Die Teufelsanbeter
(The Devil Worshippers)

Directed by Marie-Luise Droop (1920)
Based upon a book by Karl May


     Carl de Vogt (Kara ben Nemsi)

     Meinhard Maur (Hadschi Halef Omar)

     Bela Lugosi



Kara ben Nemsi, the brave world traveler, and his faithful companion, Hadschi Halef Omar, ride through Kurdistan to the Mosul. On the way they come to a town of Jesidi that soldiers have destroyed. The only survivor, crouching next to the site of the still smoking wreckage, tells them the story of her ill-fated people. Jesidi, or devil worshippers, are a secret sect, and are rumored to worship the principle of evil in the form of an angelic peacock. It is said that during their celebrations in the shrine of Sheik Adi, the cult performs wicked crimes. Because of that they are equally hated by Christians and Mohammedans.

Kara ben Nemsi learns that the ruler Wali has sworn to destroy the alleged devil-worshippers, but in reality the raid on peaceful Jesidi townspeople is to enrich his own pocket. Kara ben Nemsi promises to the crying old woman that he will return her captured relatives. But he has come too late to rescue all the innocents, because Melike, the holy Jesid Pir Kamek's beautiful granddaughter, has died in prison. The evil Pasha had told her in her cell of the death and funeral of her lover.

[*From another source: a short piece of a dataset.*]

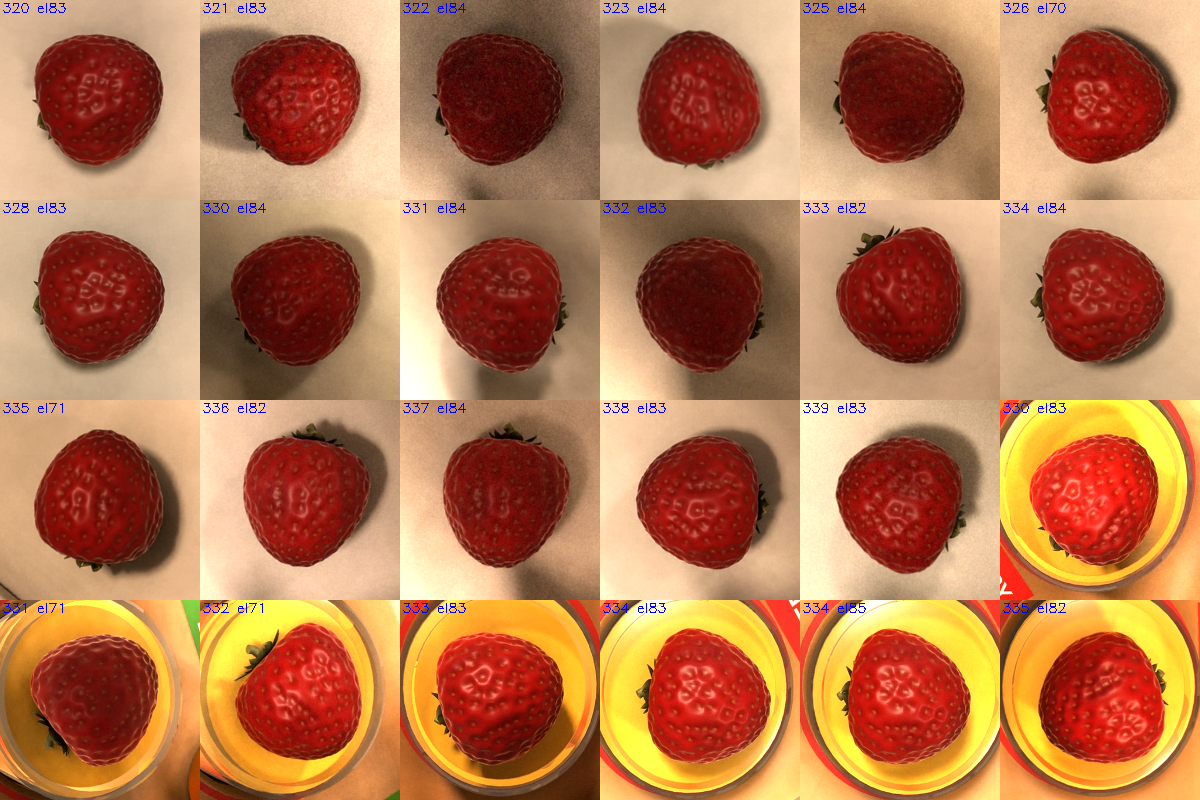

A punishment has been passed over the remaining Jesidi: Pir Kamek must carry the coffin of his dead granddaughter on his back through the city, and anyone who helps him will be severely punished. Despite the Wali's rage, his young nephew, the young officer Nassyr Bej, had secretly fallen in love with the dead girl, and he can not bear to watch Pir Kamek break down under the weight of the coffin. Meanwhile, the Pasha suspects that the remaining Jesidi have escaped punishment so he has them buried up to their necks in the glowing desert sands. In this way he hopes to "burn out" their idolatry.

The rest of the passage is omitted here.